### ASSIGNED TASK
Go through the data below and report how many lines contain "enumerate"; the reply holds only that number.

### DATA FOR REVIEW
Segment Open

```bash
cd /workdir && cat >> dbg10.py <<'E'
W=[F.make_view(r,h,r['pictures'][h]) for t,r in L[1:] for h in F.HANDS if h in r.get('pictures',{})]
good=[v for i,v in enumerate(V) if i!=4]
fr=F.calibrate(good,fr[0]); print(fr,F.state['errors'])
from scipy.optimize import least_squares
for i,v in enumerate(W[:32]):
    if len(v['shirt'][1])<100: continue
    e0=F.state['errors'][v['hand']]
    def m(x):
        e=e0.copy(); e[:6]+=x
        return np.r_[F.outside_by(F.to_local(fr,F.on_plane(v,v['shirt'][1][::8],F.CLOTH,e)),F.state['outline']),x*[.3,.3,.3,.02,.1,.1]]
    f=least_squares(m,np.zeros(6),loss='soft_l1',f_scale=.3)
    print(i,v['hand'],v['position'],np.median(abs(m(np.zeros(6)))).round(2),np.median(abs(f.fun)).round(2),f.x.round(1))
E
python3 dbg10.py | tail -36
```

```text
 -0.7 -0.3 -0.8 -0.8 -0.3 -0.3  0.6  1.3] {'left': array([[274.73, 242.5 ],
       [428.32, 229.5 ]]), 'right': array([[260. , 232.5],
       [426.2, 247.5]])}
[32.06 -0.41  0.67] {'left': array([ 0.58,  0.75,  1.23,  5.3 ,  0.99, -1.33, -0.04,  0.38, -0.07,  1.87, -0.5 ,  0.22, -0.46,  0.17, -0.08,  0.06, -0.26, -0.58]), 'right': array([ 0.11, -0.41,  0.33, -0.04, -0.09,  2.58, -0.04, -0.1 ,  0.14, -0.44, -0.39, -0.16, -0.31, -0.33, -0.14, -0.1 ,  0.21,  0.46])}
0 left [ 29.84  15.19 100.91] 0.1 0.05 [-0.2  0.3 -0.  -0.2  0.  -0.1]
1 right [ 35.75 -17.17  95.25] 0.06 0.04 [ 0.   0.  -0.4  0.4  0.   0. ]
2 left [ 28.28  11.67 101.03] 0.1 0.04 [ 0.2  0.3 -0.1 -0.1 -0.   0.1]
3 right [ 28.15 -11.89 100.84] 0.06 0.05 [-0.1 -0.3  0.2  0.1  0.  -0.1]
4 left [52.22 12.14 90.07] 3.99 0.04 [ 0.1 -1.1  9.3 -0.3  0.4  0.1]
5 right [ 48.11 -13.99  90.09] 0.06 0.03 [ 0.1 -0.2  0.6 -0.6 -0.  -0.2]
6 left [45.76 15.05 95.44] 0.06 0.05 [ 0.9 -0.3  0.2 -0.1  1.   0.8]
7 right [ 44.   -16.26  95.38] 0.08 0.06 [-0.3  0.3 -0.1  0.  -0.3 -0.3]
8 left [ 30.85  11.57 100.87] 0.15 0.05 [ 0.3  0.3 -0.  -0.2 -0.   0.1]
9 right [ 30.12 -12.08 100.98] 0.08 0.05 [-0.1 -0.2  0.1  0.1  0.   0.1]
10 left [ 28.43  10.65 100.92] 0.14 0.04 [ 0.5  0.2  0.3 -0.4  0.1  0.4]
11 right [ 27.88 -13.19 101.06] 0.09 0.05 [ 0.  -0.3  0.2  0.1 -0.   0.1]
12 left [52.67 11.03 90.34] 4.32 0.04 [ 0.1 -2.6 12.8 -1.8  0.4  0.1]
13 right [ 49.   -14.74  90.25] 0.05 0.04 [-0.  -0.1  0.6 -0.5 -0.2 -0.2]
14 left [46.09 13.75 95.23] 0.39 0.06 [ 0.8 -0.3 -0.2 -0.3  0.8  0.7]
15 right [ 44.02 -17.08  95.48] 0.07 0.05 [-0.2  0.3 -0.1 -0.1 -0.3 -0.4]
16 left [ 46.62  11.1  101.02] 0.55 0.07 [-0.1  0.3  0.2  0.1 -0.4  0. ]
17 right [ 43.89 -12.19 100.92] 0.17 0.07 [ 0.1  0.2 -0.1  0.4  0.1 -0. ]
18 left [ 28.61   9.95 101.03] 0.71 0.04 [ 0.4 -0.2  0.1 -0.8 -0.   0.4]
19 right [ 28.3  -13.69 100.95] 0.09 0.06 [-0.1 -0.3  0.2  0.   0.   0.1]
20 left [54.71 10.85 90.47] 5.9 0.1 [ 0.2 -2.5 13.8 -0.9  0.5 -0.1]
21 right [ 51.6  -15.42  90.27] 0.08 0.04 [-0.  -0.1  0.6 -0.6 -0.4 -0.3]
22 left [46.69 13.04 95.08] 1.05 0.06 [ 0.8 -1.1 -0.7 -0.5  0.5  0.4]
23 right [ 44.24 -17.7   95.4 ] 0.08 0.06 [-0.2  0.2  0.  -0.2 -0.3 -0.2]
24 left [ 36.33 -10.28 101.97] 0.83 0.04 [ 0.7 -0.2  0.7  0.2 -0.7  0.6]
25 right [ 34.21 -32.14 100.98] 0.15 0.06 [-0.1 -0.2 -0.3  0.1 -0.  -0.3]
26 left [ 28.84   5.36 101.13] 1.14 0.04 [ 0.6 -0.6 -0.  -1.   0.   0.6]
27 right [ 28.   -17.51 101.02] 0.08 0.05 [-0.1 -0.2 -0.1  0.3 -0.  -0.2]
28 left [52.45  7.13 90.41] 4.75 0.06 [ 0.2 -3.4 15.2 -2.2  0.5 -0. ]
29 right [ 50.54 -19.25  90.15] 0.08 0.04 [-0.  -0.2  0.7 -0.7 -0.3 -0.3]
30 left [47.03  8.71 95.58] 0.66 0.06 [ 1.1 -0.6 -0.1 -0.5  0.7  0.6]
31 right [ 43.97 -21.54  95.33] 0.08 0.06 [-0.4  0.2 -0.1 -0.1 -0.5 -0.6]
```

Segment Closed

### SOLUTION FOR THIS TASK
2